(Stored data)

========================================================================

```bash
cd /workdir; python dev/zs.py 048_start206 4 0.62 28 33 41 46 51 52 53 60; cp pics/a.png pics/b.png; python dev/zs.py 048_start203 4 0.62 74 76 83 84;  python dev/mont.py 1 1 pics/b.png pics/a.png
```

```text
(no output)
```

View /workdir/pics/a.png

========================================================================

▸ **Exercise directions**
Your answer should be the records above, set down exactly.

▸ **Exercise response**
```bash
cd /workdir; python dev/zs.py 048_start206 4 0.62 28 33 41 46 51 52 53 60; cp pics/a.png pics/b.png; python dev/zs.py 048_start203 4 0.62 74 76 83 84;  python dev/mont.py 1 1 pics/b.png pics/a.png
```

```text
(no output)
```

View /workdir/pics/a.png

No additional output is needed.